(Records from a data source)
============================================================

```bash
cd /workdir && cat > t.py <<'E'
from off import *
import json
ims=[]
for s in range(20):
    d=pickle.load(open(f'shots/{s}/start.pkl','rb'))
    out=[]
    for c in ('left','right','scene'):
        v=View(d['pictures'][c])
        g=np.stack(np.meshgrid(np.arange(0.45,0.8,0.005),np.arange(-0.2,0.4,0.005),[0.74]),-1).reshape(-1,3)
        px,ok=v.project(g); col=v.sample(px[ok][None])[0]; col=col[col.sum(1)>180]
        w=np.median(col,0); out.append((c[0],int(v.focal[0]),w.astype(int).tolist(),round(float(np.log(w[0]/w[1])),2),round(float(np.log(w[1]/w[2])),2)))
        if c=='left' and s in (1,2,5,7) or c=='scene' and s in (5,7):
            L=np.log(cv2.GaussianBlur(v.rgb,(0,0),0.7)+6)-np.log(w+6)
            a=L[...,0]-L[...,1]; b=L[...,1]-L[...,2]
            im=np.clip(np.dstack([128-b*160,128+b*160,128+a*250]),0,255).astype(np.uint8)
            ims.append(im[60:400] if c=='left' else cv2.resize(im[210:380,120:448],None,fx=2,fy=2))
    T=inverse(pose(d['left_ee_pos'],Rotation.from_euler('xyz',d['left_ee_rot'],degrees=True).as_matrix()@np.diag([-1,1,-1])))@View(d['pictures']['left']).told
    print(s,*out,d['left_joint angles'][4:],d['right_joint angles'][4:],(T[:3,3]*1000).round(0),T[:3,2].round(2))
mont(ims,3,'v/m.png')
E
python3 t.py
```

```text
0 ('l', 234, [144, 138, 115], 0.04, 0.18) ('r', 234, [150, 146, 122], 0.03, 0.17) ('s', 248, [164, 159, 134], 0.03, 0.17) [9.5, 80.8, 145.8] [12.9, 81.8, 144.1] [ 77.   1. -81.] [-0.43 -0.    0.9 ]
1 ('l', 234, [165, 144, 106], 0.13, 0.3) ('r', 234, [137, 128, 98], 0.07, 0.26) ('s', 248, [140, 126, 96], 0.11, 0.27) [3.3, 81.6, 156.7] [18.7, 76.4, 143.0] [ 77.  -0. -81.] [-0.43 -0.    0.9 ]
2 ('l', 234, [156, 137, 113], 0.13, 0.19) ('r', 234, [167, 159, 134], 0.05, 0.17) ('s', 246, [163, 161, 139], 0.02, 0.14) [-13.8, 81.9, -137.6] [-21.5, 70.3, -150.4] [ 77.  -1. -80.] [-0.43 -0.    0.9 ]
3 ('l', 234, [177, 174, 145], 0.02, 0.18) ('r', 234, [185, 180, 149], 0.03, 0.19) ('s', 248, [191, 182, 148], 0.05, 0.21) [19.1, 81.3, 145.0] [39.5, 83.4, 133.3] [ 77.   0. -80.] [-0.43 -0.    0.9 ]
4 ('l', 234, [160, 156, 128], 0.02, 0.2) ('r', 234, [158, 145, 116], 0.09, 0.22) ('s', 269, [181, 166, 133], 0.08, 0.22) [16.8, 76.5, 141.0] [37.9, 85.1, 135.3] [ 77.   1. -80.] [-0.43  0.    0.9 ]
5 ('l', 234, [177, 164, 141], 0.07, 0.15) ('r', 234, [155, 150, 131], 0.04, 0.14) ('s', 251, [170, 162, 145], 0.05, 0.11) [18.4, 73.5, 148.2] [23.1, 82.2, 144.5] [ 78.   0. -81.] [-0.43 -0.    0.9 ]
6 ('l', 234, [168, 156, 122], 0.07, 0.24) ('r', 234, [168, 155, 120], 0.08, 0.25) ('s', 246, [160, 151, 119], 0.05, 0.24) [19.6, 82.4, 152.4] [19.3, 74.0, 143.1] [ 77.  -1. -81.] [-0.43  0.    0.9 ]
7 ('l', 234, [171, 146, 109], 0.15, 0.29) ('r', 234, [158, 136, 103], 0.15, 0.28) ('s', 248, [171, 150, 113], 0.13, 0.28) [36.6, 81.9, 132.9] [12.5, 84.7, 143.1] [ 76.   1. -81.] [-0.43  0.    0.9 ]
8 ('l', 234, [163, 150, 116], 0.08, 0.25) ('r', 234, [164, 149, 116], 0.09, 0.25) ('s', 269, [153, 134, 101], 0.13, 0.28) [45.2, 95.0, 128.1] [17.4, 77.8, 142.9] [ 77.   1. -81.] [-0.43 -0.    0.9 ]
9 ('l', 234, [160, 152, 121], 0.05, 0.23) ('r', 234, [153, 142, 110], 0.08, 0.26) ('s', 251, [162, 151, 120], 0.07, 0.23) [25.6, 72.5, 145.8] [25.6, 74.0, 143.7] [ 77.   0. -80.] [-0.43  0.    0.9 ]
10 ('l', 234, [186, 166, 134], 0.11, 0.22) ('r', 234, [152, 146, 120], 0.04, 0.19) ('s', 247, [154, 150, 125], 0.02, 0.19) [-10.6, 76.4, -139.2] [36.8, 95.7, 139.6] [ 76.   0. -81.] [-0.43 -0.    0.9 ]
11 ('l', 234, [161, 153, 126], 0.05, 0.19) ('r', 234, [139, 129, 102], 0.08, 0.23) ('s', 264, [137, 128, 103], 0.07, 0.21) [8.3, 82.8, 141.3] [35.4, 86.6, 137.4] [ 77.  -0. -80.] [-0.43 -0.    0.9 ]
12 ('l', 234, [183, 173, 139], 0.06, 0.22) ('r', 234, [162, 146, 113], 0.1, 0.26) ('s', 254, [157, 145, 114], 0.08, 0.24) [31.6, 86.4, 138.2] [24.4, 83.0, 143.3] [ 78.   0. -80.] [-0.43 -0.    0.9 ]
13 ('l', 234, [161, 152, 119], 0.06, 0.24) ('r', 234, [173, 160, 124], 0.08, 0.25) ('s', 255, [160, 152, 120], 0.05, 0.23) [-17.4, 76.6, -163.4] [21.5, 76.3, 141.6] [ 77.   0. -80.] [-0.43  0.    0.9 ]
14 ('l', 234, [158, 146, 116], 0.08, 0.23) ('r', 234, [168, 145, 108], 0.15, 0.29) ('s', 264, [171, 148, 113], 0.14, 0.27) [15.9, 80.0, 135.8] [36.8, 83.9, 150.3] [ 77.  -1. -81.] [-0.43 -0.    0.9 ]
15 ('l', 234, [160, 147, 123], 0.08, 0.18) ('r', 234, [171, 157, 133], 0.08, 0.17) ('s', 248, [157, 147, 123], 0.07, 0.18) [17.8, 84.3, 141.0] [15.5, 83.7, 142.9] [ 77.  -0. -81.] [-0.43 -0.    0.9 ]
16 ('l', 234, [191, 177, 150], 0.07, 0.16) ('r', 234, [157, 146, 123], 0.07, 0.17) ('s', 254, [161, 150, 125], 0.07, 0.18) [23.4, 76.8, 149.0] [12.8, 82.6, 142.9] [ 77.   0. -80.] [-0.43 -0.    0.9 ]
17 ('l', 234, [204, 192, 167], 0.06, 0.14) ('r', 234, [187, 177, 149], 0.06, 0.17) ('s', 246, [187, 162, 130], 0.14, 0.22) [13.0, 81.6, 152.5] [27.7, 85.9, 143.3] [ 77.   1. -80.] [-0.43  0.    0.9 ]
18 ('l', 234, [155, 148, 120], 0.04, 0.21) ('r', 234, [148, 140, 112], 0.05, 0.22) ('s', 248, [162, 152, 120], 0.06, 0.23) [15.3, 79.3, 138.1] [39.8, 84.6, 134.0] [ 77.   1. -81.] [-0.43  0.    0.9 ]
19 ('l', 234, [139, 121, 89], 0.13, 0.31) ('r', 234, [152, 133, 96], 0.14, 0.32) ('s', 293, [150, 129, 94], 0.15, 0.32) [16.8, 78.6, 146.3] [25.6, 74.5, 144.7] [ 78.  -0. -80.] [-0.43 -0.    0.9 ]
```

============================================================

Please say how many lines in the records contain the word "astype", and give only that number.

2